In the case of choosing the leader and deputy leader, the constituencies appear almost evenly split over change; 38 per cent of constituencies favour unions having a one-third block vote, and 37 per cent back Mr Smith's compromise that would allow unions to participate provided political levy-paying members were balloted. But at the policy-making party conference in the autumn, the unions, most of them hostile to Mr Smith's plans, will have 70 per cent of the vote.

Bill Jordan, president of the the Amalgamated Engineering and Electrical Union, the biggest party affiliate to back Omov, warned: 'Either the block vote's days are numbered or the Labour Party's days are numbered.'

According to Mr Smith's supporters, the party conference vote will turn heavily on the form of words that will open the way for union delegates to back his recently modified package.'

One union, the MSF manufacturing union, has held a meeting of its party conference delegation, which expressed determination to abide by the union conference decision backing input from union branches at every level in the selection of parliamentary candidates.

Usdaw, the shopworkers union, said that union was committed to opposing one member one vote.

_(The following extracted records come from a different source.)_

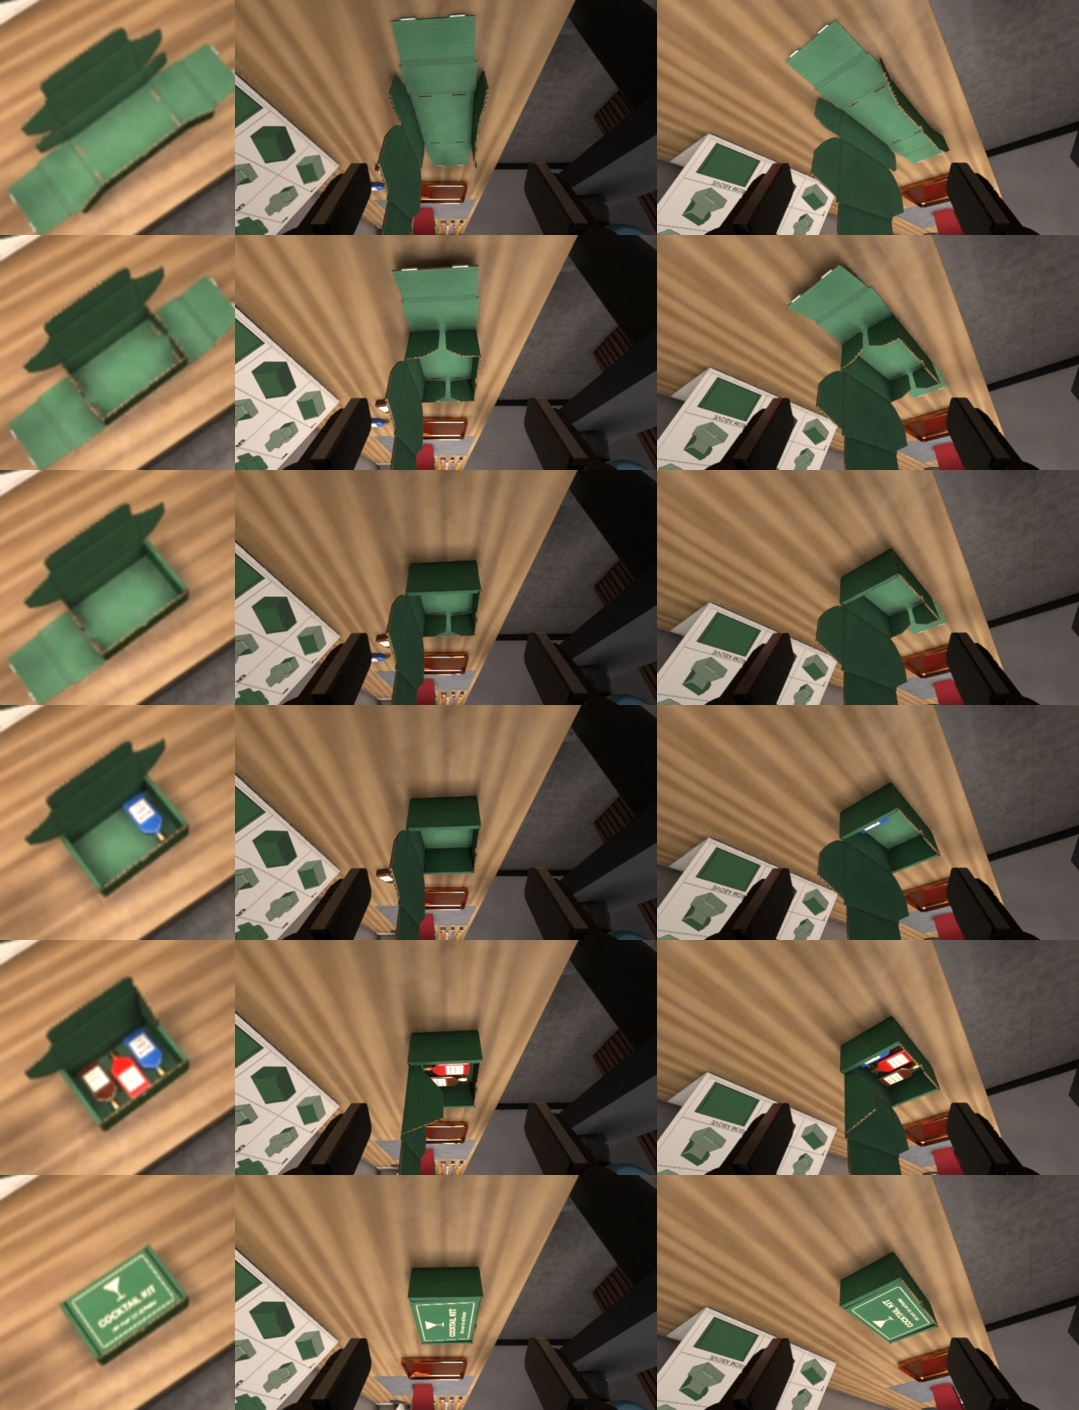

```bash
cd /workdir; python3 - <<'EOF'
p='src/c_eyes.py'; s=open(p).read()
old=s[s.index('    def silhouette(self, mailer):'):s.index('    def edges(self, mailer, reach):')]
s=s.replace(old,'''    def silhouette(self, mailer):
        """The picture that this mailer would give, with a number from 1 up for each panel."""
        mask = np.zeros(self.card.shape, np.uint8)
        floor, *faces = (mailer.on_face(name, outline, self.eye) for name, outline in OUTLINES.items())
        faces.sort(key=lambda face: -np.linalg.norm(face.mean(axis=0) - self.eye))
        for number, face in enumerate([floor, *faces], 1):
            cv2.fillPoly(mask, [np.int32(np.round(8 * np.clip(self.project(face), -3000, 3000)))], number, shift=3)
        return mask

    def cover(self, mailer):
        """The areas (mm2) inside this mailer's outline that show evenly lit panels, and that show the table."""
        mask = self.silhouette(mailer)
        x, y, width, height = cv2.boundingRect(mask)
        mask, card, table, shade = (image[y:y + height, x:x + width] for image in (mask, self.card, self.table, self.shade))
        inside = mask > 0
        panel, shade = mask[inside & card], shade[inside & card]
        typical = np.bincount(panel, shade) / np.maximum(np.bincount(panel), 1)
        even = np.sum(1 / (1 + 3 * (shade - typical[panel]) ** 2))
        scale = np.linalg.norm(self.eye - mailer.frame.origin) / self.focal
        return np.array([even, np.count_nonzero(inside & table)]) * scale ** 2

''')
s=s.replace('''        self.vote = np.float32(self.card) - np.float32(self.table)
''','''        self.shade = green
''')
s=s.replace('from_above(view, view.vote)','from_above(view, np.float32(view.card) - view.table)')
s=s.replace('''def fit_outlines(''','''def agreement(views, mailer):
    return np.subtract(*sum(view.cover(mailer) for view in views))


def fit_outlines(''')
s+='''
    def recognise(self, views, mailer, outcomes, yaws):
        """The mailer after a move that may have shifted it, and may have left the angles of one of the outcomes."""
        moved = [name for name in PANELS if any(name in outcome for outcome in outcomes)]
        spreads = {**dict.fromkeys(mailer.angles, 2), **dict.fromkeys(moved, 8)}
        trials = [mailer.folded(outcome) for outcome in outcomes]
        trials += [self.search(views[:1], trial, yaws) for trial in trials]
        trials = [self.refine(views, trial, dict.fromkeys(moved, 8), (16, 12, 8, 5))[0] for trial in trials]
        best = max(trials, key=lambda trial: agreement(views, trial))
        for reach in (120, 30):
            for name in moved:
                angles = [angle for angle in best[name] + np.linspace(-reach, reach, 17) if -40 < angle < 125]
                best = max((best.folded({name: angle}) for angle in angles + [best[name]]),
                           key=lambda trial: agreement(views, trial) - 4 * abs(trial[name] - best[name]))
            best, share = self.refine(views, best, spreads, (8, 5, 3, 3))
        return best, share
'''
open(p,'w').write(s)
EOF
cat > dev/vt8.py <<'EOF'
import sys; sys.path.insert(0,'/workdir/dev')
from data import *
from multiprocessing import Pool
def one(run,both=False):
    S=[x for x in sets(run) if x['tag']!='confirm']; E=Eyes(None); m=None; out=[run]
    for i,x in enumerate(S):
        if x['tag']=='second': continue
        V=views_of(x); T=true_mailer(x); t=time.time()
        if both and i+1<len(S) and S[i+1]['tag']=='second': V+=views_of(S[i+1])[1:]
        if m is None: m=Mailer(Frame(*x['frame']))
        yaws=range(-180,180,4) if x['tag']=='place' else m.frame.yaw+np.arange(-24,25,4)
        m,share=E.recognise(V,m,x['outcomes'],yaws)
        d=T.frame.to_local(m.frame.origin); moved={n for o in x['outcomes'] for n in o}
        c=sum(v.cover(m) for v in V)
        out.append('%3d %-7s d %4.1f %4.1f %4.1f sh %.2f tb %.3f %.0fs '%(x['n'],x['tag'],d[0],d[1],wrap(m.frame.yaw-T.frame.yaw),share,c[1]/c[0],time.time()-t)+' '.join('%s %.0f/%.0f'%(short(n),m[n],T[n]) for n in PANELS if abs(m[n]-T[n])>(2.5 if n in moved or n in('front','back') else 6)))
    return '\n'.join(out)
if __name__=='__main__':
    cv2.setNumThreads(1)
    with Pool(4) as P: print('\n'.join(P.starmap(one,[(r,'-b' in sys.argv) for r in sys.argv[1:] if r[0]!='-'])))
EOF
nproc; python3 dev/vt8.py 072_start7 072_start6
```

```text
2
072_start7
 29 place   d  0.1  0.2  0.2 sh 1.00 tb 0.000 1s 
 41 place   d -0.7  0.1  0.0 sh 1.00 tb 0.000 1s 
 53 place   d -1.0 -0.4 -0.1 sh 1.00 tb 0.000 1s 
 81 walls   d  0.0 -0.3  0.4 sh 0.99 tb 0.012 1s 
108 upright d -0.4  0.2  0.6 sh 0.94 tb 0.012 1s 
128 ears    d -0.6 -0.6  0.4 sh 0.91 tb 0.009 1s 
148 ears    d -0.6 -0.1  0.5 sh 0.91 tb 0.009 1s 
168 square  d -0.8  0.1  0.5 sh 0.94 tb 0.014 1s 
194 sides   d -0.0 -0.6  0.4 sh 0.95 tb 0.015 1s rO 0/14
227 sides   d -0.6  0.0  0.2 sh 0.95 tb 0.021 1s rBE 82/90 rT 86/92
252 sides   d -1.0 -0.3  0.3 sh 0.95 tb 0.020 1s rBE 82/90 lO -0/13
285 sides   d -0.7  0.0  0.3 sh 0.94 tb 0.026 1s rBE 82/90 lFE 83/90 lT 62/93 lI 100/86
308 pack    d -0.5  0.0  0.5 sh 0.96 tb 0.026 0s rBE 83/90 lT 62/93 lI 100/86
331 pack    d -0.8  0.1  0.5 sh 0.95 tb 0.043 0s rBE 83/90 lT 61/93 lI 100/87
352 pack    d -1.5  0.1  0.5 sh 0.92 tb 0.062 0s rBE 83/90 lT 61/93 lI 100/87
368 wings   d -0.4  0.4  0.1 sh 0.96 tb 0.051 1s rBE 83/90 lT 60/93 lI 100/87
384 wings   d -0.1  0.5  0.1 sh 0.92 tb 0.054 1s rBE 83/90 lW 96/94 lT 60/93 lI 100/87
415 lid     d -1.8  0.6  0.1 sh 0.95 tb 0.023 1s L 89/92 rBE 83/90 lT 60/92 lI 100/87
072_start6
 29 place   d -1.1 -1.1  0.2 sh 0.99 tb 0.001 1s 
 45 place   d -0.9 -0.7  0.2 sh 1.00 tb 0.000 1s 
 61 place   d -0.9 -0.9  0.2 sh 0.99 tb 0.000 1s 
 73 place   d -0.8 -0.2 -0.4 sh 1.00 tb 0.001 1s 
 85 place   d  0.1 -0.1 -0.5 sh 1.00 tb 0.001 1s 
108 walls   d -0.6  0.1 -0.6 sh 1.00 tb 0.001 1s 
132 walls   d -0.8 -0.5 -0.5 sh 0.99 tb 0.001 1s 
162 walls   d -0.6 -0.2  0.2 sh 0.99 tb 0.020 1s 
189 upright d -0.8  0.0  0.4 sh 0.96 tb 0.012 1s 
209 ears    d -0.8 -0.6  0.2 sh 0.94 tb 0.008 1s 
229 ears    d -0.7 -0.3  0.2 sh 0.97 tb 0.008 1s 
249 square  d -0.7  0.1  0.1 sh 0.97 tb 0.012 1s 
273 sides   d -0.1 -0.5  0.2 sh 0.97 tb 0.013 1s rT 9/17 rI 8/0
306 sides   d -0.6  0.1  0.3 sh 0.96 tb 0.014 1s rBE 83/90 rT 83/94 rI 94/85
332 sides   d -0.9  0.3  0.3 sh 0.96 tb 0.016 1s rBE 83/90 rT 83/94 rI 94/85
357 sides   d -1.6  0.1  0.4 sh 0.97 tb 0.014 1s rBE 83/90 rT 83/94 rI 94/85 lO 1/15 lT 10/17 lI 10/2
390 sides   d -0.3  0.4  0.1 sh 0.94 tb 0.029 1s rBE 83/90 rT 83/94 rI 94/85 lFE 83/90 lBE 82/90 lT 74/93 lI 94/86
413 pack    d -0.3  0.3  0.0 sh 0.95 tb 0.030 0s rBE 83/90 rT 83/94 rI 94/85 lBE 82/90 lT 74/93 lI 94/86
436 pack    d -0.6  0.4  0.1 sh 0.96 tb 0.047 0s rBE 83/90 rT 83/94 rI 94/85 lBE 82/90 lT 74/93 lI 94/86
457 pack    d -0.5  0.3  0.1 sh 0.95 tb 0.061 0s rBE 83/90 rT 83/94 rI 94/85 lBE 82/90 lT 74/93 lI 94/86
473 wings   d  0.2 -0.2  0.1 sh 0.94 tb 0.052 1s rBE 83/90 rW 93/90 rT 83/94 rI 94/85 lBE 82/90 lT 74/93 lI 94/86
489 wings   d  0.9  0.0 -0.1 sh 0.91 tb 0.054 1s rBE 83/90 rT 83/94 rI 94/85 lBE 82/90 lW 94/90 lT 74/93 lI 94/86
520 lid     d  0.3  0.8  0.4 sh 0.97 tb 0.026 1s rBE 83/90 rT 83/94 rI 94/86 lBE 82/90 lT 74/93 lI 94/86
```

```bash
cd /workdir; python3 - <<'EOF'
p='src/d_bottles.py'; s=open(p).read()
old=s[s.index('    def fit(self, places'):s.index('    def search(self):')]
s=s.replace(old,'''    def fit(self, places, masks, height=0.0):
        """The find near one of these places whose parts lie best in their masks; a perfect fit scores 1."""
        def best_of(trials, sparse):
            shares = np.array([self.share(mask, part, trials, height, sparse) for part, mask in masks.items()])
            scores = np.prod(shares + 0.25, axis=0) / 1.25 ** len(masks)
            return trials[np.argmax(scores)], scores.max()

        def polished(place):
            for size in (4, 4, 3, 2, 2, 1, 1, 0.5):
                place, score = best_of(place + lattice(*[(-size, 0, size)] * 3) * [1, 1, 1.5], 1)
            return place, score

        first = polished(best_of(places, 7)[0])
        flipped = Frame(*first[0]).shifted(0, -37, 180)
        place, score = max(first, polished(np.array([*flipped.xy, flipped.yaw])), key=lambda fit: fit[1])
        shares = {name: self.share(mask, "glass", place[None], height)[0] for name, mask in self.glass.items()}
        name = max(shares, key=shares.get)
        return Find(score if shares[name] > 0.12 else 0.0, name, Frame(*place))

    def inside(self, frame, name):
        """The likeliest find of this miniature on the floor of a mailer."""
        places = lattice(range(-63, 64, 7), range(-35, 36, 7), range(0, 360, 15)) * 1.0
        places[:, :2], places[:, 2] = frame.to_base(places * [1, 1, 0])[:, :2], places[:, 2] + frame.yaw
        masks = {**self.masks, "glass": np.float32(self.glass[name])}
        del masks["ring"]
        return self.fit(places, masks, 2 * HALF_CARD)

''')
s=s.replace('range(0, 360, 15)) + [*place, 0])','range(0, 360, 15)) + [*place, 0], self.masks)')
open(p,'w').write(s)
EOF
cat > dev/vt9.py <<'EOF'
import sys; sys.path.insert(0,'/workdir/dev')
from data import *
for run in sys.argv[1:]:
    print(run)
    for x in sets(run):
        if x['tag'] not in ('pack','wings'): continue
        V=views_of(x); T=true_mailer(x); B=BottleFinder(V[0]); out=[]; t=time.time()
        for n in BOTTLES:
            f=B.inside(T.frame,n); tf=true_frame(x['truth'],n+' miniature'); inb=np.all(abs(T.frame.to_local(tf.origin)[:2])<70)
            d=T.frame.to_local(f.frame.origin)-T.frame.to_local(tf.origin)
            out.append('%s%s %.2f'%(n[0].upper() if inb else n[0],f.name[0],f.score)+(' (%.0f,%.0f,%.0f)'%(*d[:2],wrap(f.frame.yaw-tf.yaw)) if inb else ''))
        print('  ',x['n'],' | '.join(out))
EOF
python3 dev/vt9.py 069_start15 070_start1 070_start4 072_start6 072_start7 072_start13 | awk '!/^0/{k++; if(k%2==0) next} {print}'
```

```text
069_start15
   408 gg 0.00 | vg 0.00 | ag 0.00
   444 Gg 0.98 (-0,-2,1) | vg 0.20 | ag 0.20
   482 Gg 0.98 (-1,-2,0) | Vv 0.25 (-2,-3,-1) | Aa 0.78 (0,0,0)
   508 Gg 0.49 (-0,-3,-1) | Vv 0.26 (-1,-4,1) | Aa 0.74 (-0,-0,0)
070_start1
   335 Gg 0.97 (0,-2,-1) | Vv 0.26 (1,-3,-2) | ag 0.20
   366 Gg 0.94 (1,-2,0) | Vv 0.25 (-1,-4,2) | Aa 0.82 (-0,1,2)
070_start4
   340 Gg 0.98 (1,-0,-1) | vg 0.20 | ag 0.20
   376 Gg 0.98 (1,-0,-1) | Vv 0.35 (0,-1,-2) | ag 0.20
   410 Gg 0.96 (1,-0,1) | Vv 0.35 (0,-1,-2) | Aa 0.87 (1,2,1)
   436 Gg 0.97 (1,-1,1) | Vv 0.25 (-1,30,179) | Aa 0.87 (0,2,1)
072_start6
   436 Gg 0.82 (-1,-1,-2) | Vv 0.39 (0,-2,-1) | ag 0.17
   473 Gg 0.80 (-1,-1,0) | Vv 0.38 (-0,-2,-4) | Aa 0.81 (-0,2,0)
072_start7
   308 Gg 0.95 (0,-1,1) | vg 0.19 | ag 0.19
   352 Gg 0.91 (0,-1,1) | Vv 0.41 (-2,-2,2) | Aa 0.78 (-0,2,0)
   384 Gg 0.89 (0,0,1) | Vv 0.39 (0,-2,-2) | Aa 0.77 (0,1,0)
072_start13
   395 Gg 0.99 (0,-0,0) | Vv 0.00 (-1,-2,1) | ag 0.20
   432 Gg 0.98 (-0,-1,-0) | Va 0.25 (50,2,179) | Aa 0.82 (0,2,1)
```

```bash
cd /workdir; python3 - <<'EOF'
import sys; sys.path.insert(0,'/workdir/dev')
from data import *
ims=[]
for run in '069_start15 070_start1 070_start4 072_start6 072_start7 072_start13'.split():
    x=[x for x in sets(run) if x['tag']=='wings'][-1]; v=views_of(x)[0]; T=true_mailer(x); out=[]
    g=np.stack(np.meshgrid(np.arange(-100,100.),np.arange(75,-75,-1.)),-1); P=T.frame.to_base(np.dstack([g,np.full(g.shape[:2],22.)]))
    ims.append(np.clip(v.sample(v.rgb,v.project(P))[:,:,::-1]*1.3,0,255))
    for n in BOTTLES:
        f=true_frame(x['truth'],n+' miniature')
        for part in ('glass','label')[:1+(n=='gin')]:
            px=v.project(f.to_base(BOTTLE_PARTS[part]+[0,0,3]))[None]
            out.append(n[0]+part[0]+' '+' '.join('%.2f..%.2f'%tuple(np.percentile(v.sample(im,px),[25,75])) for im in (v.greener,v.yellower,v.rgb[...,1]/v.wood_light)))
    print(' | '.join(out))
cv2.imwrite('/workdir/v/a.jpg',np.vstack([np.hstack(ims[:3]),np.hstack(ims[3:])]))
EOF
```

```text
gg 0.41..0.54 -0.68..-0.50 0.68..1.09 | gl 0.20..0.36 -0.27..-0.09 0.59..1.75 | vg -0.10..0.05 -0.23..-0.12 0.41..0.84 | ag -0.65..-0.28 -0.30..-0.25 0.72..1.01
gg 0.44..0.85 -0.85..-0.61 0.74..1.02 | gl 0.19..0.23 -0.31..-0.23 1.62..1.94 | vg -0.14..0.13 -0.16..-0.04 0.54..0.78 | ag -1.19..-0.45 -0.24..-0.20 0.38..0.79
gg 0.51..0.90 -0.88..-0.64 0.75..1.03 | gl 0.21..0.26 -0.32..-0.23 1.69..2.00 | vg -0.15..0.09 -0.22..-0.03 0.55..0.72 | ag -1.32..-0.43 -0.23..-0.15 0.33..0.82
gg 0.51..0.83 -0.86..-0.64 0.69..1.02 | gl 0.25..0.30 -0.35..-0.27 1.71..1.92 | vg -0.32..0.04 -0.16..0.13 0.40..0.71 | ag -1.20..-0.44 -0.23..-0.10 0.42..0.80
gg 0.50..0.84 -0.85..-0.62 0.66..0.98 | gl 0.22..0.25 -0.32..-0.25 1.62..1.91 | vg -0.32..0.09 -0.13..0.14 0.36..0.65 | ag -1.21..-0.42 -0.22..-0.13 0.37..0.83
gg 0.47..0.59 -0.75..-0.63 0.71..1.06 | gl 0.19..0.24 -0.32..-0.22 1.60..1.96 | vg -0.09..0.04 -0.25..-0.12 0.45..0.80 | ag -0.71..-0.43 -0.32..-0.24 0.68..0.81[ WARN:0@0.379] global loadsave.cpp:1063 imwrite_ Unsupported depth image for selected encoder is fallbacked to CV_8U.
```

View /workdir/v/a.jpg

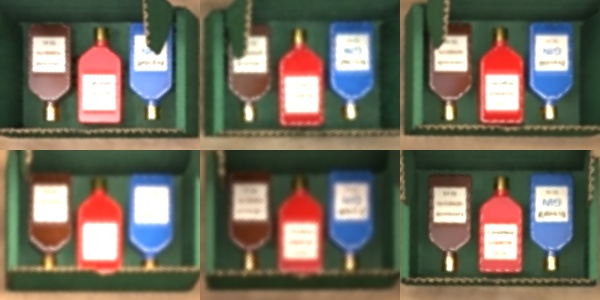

A formula reflecting Mr Smith's position has been drawn up by David Blunkett, Labour's health spokesman. It says the 'levy-plus' system should apply in constituency selections, and urges that the additional fee should be seen as separate from unions' links with the party as a whole. It 'should be seen as a local/regional aspect of the links, separating out the levy paid for national participation (which is paid over nationally) from any new formula which would relate to the selection of candidates for parliamentary elections.'

John Prescott, Labour transport spokesman, will today chair the party's union link review committee that will report to the National Executive Committee.